Do you really need to book in advance for the Kusama at the Stedelijk Amsterdam?

Yes, absolutely. The Stedelijk Museum only admits a limited number of visitors each day. The previous Kusama exhibition at the Fondation Beyeler in Basel generated queues of several hours without a reservation. According to the Stedelijk, tickets for the Kusama exhibition will be sold separately — sign up for the museum newsletter today to be alerted when sales open. Book a weekday slot: autumn 2026 weekends will sell out within hours.

How do you combine the Venice Biennale and the Abramović exhibition in a single trip?

Both exhibitions run concurrently from May 9 to October 19, 2026. Ideally, arrive on May 6 or 7: visit the Abramović at the Gallerie dell’Accademia before the crush of the professional Biennale preview (May 7–8), then spend 2–3 days on the Biennale itself. According to Les Bons Plans de Venise, plan a minimum of 4 nights to avoid exhaustion: the Biennale spreads across the Giardini, the Arsenale and various sites around the city. Buy your Biennale tickets in advance at labiennale.org.

Is the Kusama train circuit across Europe feasible in 2026?

Yes! The Kusama exhibition tours three cities: Basel (Fondation Beyeler, closed in January 2026), Cologne (Museum Ludwig, March 14 – August 2, 2026) and Amsterdam (Stedelijk Museum, September 11, 2026 – January 17, 2027).
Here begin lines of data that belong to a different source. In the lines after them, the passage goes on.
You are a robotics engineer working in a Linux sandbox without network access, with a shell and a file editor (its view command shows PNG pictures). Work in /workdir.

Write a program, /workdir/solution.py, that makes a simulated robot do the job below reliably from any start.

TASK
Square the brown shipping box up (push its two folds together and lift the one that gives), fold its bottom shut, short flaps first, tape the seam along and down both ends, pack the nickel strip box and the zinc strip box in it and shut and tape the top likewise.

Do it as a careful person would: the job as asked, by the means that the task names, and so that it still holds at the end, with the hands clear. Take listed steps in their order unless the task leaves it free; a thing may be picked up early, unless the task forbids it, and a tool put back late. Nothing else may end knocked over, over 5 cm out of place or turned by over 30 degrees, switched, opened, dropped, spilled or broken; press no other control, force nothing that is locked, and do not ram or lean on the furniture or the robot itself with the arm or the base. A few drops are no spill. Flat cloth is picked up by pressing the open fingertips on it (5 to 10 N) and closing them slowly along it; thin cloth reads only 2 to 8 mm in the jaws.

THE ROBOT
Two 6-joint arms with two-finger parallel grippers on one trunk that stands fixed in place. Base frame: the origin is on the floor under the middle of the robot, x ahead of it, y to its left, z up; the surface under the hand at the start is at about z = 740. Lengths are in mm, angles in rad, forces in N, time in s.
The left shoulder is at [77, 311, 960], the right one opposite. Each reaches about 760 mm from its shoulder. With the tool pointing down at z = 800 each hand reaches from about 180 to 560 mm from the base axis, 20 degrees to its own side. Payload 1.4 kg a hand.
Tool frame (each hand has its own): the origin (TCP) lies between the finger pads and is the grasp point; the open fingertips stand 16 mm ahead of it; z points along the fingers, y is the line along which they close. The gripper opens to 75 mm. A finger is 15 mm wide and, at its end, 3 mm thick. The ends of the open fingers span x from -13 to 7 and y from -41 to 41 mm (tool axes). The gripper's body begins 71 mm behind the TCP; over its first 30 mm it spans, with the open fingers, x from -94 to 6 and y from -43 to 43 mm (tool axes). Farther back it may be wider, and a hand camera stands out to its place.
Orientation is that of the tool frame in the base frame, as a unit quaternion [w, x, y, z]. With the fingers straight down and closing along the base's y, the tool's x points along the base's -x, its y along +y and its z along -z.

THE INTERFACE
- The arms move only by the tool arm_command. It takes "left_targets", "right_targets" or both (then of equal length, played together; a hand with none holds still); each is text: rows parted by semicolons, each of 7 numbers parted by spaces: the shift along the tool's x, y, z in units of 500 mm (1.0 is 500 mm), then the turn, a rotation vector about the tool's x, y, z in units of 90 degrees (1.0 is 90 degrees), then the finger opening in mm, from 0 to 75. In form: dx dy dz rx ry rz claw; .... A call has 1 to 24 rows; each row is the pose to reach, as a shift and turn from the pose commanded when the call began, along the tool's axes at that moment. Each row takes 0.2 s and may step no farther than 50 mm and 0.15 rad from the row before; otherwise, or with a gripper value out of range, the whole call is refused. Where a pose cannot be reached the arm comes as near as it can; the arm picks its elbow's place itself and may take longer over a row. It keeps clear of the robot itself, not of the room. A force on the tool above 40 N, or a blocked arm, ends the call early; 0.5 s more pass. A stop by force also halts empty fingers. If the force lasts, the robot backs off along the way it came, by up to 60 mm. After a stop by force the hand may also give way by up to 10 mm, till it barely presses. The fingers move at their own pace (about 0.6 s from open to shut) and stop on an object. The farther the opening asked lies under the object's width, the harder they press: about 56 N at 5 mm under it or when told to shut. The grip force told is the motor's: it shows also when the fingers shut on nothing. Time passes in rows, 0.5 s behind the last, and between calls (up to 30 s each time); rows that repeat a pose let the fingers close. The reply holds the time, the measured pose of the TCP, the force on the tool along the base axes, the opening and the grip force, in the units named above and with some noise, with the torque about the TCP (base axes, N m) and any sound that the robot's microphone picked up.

According to the official Kusama website, the Cologne → Amsterdam circuit is entirely feasible by train: Paris–Cologne in 2 hours (TGV), Cologne–Amsterdam in 2.5 hours (Intercity). Note: the Cologne version includes several exclusive installations absent from Amsterdam — it’s not a duplicate but an enriched version.

Is Venice during the Biennale in May hellish or magical?

Both, depending on when you arrive. The first days (May 6–8) are reserved for professionals — intense but unique in the world. From May 9, the general public floods in. If you prefer serenity, go to Venice in September–October: both exhibitions (Biennale + Abramović) are still open until late October, hotel prices have dropped 30–50%, and Venice’s autumn light is incomparable. According to the organisers, the Abramović exhibition is designed to allow visitors to truly take their time — something much easier outside the summer rush.

Which museum passes offer the best value for Amsterdam?

According to Which Museum, Amsterdam offers several options: the Museumkaart (~€70/year, unlimited access to 400 Dutch museums), and the I Amsterdam City Card (24h/48h/72h/96h, covering Stedelijk + Rijksmuseum + Van Gogh Museum + unlimited public transport + a canal cruise). If you plan to visit more than 3 museums over a 48-hour stay, the I Amsterdam City Card is the most cost-effective. Children and young people up to 18 get free entry to the Stedelijk.

Will « In Minor Keys » be different from previous Biennale editions?

Yes, deliberately so. According to Designboom, In Minor Keys resists spectacle and monumentality in favour of subtlety, vulnerability and poetic persistence. If you’re looking for provocative performances or monumental « Instagram-first » installations, look elsewhere. If you want a Biennale conceived as a space for listening and care — probably the most emotionally powerful of the decade, as it is the artistic testament of Koyo Kouoh — this is it.